Terá Alfredo da Silva conseguido mobilizar cerca de oitocentos accionistas nortenhos. A 6 de Fevereiro realizou-se em Lisboa a assembleia do Banco Lusitano estando presente um capital de 11.000 acções. Aprovada a acta da sessão anterior, o presidente da Assembleia apresentou então um ofício da direcção anterior através do qual essa se demitia. As notícias tiveram eco na imprensa dos dias seguintes10, dando conta da composição da nova direcção do Banco Lusitano, pondo à luz do dia as fraudes cometidas pelos anteriores responsáveis, acabando na prisão o seu Presidente, embora viesse a ser absolvido. Os acontecimentos sucederam-se, procurando Alfredo da Silva lutar em todas as vertentes contra a falência do Banco. Num novo encontro de accionistas do Lusitano em 2 de Abril, no Porto, realizou eleições: ficaram como directores efectivos António Higino Salgado Araújo, António Joaquim Alves Vieira, Arnaldo Alves da Silveira, João Afonso de Carvalho, João José de Sousa Lage, José Manuel Romão e Leonardo Moreira Leão da Costa Torres; como substitutos, Adolfo Fernandes Barbosa, Alfredo da Silva, José da Silva Pimenta, Bernardo José de Oliveira e Carlos José de Oliveira. Pouco depois, Alfredo da Silva aceitou assumir o lugar de director. Na prática, assumiria progressivamente crescentes responsabilidades na condução dos destinos do Lusitano, procurando gerir a complexa situação de esclarecimento das fraudes e negócios ilícitos que vinham acontecendo desde 1876 e que vinham empurrando o Banco para uma morosa agonia que se arrastaria pelos anos seguintes.
Alfredo da Silva manteve-se na condução dos negócios do banco até ser pronunciado, em Agosto de 1894, o acórdão favorável
da Relação de Lisboa satisfazendo a pretensão dos administradores do Banco. Homologada a concordata, Alfredo da Silva deixou o Lusitano nas mãos de Moreira de Almeida e Petra Viana.

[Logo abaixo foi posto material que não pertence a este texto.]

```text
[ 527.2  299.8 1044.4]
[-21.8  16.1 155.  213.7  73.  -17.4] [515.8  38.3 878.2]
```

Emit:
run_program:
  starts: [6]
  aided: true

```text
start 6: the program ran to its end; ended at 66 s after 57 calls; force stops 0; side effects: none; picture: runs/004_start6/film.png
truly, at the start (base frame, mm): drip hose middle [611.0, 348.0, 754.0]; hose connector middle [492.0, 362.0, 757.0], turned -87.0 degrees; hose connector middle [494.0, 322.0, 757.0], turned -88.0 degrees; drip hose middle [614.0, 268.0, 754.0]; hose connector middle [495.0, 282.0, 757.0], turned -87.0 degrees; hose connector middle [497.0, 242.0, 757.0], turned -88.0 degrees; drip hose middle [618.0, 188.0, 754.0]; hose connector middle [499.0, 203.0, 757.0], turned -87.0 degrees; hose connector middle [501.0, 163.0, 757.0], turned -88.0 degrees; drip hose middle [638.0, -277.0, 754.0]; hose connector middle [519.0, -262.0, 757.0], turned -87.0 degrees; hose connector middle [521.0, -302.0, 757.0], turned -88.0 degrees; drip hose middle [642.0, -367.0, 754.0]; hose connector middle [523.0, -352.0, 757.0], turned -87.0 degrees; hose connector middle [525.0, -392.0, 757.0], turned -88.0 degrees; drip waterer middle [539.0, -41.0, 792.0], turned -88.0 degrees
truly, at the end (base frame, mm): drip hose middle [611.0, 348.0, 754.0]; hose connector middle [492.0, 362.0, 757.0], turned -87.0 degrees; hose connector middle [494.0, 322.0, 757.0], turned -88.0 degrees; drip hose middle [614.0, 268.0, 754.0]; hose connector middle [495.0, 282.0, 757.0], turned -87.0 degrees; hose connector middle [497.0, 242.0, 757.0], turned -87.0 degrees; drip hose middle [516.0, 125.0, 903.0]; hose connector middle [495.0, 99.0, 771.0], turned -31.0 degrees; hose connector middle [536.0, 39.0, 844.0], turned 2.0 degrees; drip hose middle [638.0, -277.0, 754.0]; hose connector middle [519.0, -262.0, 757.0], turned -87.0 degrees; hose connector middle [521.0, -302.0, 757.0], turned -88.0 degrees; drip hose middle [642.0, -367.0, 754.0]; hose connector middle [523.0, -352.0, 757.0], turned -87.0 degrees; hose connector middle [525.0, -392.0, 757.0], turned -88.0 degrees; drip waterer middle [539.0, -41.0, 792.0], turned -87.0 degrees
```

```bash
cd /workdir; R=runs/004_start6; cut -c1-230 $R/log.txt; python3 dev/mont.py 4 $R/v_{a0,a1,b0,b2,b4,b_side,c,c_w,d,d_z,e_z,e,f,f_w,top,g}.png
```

Participava também Alfredo da Silva nas assembleias da CCFL, de que sua mãe era obrigacionista. Em 1892, a direcção da Carris convidou Alfredo da Silva a realizar uma visita de estudo a algumas cidades da Europa onde os melhores sistemas de tracção mecânica estivessem a funcionar. O relatório que produziu terá sido o elemento decisivo para a adopção do sistema de tracção eléctrica com condutor aéreo por parte da Carris. Ultrapassados diversos diferendos, objecções e críticas no âmbito de uma opinião que via com maus olhos a participação de capitais estrangeiros no empreendimento, em breve começariam os trabalhos de assentamento das vias, que a Lisbon Electric Tramways, empresa de capitais britânicos a quem a Carris arrendara as linhas, adjudicara à Portuguese Construction Company. Por fim, na madrugada de 31 de Agosto de 1901 o primeiro eléctrico lisboeta percorria o trajecto Terreiro do Paço a Belém e Algés. Alfredo da Silva, que viria a ser director da Companhia entre 1896 e 1899, com Zófimo Consiglieri Pedroso e Carlos Krus, tinham sido os principais obreiros desta transformação.

Foi ainda enquanto director do Lusitano que Alfredo da Silva comprou ao Banco de Portugal acções da Aliança Fabril de que o Banco Lusitano era credor. Alfredo da Silva vinha mantendo contactos com a direcção da Companhia, no sentido de resolver um débito que ascendia a 38 contos. Na verdade, no início de 1893 a Aliança Fabril encontrava-se numa difícil situação – à qual procurava fazer face remodelando e reapetrechando a fábrica que possuía na Avenida 24 de Julho. A relativamente pequena Aliança Fabril fabricava essencialmente velas, sabões duros e moles, óleo de purgueira, glicerina, oleína e outros produtos, enfrentando uma forte concorrência dos produtos estrangeiros similares, especialmente de origem inglesa.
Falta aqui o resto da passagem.